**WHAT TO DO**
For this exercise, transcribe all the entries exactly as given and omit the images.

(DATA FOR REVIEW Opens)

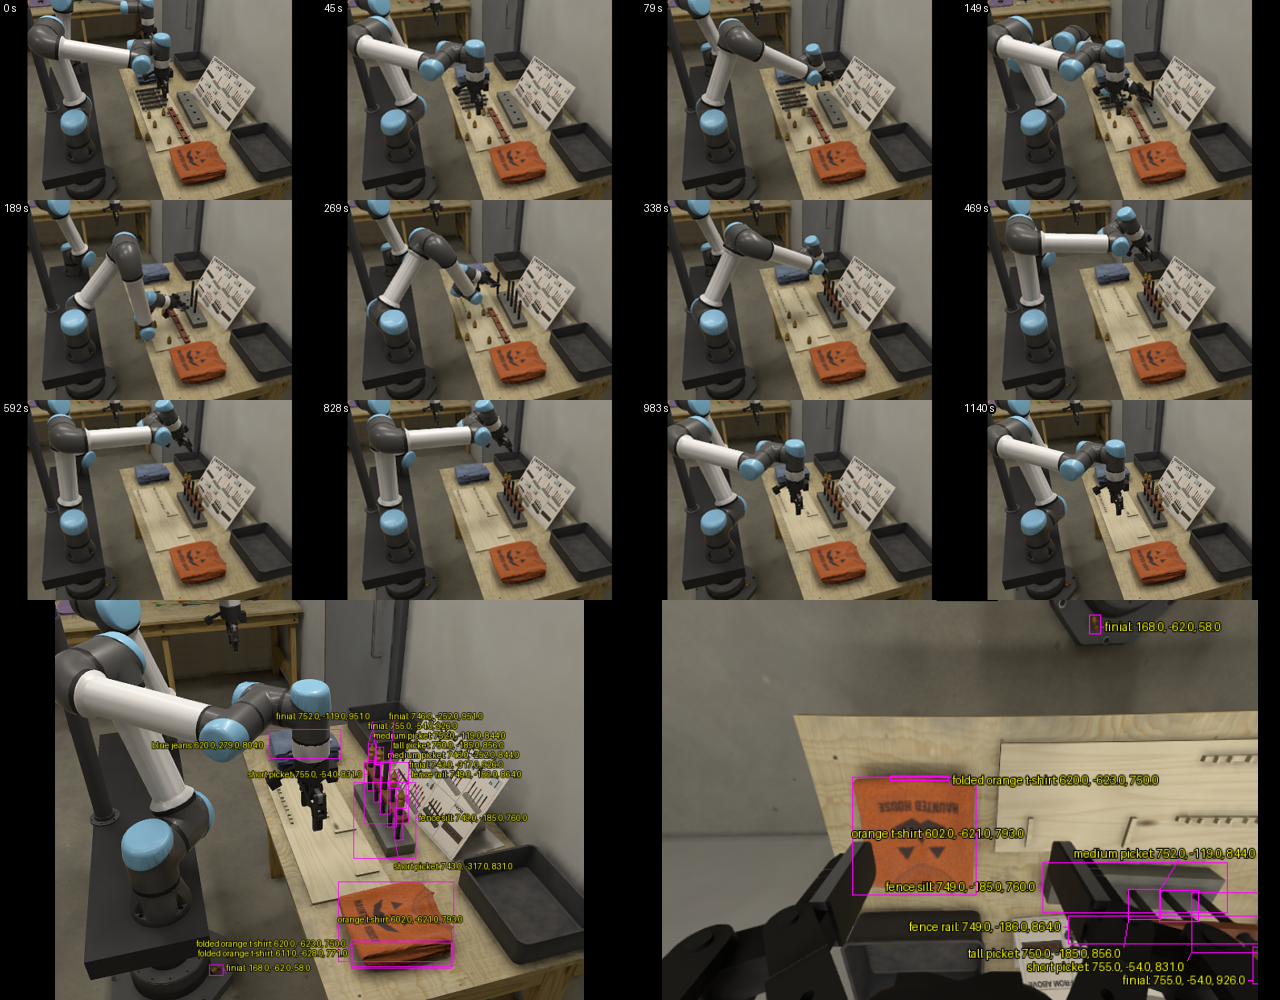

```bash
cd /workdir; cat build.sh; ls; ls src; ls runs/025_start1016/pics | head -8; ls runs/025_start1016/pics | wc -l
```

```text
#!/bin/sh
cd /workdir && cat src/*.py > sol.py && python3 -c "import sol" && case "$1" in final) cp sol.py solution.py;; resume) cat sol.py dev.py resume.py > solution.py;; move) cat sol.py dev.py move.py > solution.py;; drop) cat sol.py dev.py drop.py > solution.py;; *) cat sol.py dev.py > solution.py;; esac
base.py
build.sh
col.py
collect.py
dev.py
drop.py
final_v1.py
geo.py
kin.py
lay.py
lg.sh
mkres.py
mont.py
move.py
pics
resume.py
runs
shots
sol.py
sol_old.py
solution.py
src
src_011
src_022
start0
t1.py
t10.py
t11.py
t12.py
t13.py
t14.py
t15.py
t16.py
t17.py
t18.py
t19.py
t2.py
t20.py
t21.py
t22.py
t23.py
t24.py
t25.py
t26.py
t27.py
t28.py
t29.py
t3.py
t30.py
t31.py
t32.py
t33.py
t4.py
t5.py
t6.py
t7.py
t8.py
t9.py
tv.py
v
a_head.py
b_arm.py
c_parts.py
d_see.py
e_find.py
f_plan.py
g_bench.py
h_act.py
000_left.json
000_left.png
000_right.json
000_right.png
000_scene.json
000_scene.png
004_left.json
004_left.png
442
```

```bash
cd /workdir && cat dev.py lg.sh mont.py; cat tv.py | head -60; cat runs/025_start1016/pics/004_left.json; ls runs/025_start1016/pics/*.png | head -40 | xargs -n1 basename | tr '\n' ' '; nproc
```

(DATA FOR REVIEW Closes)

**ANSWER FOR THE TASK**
```bash
cd /workdir; cat build.sh; ls; ls src; ls runs/025_start1016/pics | head -8; ls runs/025_start1016/pics | wc -l
```

```text
#!/bin/sh
cd /workdir && cat src/*.py > sol.py && python3 -c "import sol" && case "$1" in final) cp sol.py solution.py;; resume) cat sol.py dev.py resume.py > solution.py;; move) cat sol.py dev.py move.py > solution.py;; drop) cat sol.py dev.py drop.py > solution.py;; *) cat sol.py dev.py > solution.py;; esac
base.py
build.sh
col.py
collect.py
dev.py
drop.py
final_v1.py
geo.py
kin.py
lay.py
lg.sh
mkres.py
mont.py
move.py
pics
resume.py
runs
shots
sol.py
sol_old.py
solution.py
src
src_011
src_022
start0
t1.py
t10.py
t11.py
t12.py
t13.py
t14.py
t15.py
t16.py
t17.py
t18.py
t19.py
t2.py
t20.py
t21.py
t22.py
t23.py
t24.py
t25.py
t26.py
t27.py
t28.py
t29.py
t3.py
t30.py
t31.py
t32.py
t33.py
t4.py
t5.py
t6.py
t7.py
t8.py
t9.py
tv.py
v
a_head.py
b_arm.py
c_parts.py
d_see.py
e_find.py
f_plan.py
g_bench.py
h_act.py
000_left.json
000_left.png
000_right.json
000_right.png
000_scene.json
000_scene.png
004_left.json
004_left.png
442
```

```bash
cd /workdir && cat dev.py lg.sh mont.py; cat tv.py | head -60; cat runs/025_start1016/pics/004_left.json; ls runs/025_start1016/pics/*.png | head -40 | xargs -n1 basename | tr '\n' ' '; nproc
```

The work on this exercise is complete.